Генрих распорядился, чтобы Гольбейн написал портреты их обоих, дабы тем отметить беременность Джейн. Руки она должна была сложить на животе, словно оберегая находящегося там ребенка. К моменту окончания работы она – даст Бог – начнет быстро прибавлять в теле, и все поймут значение картины.

Гольбейна только что назначили королевским живописцем. У него была студия во дворце Йорк, но мастер покинул Лондон вместе со всем двором.

– Он исключительно одаренный художник и достоин моего покровительства, – сказал Генрих. – Кромвель тоже находит его весьма полезным, потому что за работой над портретами он слышит всякие разговоры.

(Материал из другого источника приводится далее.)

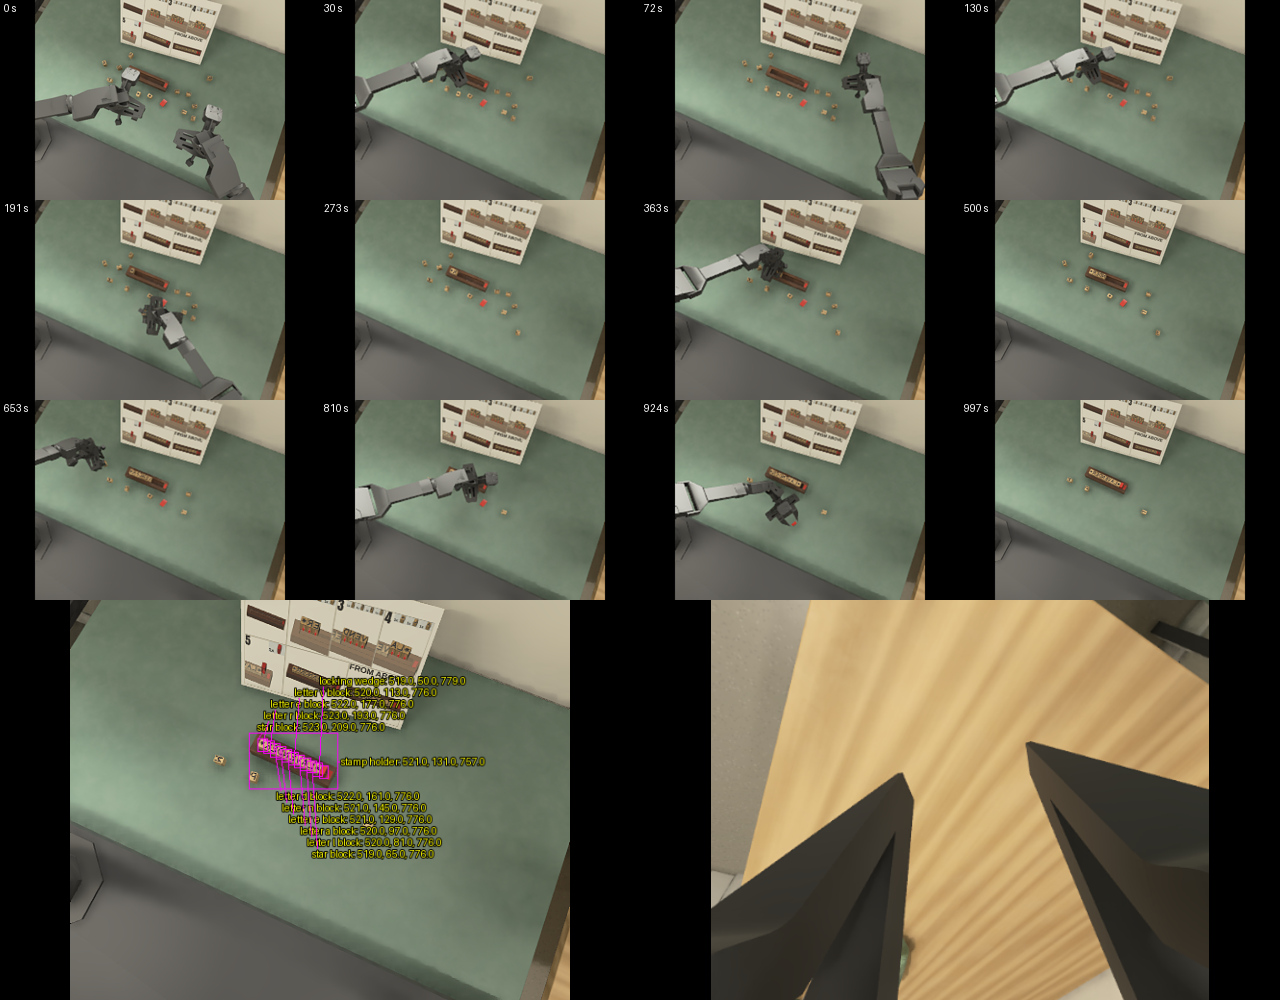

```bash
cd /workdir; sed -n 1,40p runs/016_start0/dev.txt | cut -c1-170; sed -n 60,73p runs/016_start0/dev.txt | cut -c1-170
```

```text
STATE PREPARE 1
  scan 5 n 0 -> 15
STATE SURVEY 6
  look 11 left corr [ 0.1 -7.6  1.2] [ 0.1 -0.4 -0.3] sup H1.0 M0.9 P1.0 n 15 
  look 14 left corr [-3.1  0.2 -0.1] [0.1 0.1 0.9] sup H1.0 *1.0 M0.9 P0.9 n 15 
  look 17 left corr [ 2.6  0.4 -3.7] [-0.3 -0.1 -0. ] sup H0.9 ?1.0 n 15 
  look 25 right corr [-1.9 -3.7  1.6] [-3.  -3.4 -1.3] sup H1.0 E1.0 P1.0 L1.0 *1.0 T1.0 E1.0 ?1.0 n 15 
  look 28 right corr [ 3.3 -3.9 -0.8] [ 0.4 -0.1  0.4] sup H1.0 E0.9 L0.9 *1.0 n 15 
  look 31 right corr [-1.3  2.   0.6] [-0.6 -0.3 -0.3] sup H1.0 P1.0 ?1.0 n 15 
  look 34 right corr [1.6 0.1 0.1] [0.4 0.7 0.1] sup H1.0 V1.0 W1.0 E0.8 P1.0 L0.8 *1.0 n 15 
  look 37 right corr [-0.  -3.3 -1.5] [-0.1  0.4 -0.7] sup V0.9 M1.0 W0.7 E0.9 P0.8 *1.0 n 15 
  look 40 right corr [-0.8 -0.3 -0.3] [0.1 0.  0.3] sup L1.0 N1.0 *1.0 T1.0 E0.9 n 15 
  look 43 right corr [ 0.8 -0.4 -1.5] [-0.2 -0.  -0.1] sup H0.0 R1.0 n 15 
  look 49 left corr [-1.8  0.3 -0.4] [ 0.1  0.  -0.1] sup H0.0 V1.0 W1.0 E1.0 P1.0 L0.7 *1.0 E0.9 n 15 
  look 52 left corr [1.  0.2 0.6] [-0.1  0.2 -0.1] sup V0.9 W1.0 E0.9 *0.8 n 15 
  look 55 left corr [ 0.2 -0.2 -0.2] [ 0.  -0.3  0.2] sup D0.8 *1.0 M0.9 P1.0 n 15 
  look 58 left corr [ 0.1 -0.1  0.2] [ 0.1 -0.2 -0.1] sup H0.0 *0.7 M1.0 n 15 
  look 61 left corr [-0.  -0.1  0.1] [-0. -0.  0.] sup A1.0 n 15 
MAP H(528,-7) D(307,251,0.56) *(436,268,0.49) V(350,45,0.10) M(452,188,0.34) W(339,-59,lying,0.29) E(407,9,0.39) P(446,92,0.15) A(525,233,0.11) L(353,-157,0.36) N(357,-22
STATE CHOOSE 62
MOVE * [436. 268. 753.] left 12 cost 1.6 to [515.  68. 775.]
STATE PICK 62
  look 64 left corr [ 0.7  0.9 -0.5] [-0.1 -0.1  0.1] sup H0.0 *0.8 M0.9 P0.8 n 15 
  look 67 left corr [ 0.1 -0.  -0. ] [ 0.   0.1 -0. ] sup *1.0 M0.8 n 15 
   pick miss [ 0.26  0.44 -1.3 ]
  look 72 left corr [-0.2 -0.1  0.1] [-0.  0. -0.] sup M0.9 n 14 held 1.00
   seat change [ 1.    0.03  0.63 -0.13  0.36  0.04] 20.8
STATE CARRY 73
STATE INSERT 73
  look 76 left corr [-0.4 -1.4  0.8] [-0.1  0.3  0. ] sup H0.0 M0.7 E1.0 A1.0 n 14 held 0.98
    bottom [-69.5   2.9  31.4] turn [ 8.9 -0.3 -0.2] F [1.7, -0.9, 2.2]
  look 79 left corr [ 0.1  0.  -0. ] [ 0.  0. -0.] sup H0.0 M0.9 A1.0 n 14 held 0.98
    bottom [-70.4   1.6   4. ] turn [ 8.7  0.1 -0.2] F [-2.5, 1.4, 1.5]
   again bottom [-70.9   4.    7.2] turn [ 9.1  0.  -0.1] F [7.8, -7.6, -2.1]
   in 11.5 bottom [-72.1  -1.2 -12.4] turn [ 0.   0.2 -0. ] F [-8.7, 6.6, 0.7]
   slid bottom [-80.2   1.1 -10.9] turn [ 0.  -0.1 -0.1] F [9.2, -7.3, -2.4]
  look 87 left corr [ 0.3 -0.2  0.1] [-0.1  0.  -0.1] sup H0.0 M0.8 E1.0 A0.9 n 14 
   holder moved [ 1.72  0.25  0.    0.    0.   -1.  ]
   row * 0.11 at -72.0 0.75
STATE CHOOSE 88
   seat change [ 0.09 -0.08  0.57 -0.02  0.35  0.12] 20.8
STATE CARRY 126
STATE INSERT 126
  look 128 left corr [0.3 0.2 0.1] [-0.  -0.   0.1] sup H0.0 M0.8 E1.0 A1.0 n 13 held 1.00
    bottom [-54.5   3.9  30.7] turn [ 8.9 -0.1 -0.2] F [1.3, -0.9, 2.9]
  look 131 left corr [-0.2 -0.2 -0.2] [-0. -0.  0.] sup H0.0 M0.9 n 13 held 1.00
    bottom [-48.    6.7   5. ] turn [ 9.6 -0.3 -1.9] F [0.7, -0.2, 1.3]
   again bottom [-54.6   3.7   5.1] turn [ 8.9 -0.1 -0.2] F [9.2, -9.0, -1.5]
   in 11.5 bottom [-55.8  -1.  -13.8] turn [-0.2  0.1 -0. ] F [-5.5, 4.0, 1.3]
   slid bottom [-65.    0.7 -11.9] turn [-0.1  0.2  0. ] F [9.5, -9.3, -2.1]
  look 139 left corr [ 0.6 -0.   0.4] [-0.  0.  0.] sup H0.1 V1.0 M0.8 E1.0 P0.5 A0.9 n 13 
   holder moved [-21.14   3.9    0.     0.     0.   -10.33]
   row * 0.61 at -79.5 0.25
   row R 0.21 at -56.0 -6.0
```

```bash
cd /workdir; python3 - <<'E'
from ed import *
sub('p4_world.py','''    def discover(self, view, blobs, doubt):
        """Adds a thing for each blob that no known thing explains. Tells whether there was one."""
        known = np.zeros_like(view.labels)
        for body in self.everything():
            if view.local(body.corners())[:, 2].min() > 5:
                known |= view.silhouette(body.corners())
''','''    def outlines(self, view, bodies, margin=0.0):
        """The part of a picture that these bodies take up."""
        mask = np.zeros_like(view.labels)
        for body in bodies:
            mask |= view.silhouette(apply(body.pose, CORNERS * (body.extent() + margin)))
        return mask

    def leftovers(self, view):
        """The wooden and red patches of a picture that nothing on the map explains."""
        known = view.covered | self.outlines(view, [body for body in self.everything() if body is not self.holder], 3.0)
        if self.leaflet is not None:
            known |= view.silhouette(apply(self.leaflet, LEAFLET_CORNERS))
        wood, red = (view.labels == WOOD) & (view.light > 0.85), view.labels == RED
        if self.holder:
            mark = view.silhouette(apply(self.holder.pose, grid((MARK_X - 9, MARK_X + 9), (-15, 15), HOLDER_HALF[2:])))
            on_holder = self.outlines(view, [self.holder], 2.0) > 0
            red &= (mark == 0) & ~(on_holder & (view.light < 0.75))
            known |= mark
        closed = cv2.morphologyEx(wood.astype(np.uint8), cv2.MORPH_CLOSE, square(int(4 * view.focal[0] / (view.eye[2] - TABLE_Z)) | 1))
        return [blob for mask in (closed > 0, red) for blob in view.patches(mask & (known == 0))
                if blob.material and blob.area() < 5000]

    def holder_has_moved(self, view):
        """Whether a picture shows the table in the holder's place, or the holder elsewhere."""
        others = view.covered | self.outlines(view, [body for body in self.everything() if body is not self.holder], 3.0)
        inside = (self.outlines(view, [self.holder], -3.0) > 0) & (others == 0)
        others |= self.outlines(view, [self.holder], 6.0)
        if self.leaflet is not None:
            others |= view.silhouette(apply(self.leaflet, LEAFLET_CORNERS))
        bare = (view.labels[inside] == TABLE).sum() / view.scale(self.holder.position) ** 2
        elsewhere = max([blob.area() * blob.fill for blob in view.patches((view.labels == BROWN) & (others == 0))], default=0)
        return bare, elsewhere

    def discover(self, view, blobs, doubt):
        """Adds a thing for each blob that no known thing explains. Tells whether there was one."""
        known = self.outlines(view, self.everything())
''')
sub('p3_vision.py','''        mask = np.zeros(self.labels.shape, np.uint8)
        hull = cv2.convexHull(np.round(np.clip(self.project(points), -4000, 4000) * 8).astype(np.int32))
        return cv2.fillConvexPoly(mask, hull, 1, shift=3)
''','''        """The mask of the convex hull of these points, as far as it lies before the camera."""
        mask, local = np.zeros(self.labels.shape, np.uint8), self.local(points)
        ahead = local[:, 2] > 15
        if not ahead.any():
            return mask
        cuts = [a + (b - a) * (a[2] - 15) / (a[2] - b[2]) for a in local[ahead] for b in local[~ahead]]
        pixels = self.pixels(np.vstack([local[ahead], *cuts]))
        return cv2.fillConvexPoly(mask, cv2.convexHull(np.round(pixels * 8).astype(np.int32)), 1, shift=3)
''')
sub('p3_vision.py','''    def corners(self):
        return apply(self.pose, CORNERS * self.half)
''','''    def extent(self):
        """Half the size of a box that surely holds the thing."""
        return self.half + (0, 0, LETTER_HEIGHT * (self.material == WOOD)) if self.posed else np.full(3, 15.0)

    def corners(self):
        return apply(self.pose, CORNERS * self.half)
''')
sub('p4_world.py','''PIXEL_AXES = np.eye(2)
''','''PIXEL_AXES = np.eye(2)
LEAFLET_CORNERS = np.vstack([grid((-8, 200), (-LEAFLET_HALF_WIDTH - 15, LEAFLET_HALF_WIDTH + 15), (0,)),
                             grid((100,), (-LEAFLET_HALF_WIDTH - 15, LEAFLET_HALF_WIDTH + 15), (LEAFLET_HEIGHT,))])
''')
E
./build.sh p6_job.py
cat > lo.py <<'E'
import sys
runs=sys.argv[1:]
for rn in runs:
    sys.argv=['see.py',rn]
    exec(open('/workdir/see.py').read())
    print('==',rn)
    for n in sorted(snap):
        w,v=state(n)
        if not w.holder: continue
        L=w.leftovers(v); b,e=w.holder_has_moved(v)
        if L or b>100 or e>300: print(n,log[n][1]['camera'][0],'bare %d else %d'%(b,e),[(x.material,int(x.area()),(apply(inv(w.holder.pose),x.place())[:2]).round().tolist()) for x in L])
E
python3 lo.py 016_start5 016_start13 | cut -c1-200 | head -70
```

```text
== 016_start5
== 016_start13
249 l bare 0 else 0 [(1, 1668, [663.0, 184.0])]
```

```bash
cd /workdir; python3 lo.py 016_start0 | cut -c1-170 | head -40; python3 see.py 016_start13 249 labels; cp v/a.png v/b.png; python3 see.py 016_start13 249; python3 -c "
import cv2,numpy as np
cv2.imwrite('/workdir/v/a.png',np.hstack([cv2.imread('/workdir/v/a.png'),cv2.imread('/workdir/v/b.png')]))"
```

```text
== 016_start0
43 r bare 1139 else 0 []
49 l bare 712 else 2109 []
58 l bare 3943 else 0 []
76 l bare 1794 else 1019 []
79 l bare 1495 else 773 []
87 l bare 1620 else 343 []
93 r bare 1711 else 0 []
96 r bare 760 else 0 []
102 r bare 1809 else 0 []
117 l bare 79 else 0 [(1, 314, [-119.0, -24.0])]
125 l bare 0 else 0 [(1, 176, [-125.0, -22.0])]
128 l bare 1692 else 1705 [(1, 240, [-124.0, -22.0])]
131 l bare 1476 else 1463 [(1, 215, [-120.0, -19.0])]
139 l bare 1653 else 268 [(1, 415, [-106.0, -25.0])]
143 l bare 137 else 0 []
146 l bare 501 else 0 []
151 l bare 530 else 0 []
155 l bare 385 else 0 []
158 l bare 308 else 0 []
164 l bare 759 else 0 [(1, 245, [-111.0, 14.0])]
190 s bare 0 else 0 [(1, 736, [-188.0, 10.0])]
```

Джейн видела портрет Генриха, созданный Гольбейном, и была поражена исходившим от картины ощущением силы и реального присутствия героя, которое подчеркивалось использованием настоящих золотых листьев. Однако во время позирования сама она сильно переживала из-за разговора с Шапуи; и когда художник показал ей набросок, Джейн увидела, что он уловил ее настроение, – она выглядела напряженной и озабоченной; Гольбейн не льстил ей и очень точно изобразил ее поджатые губы. На рисунке она выглядела женщиной, которая встревожена, так как собирается обсудить с мужем какой-то вызывающий серьезные разногласия вопрос.


Генрих только-только вошел в апартаменты Джейн и мыл руки перед ужином, как вдруг появился секретарь Кромвеля.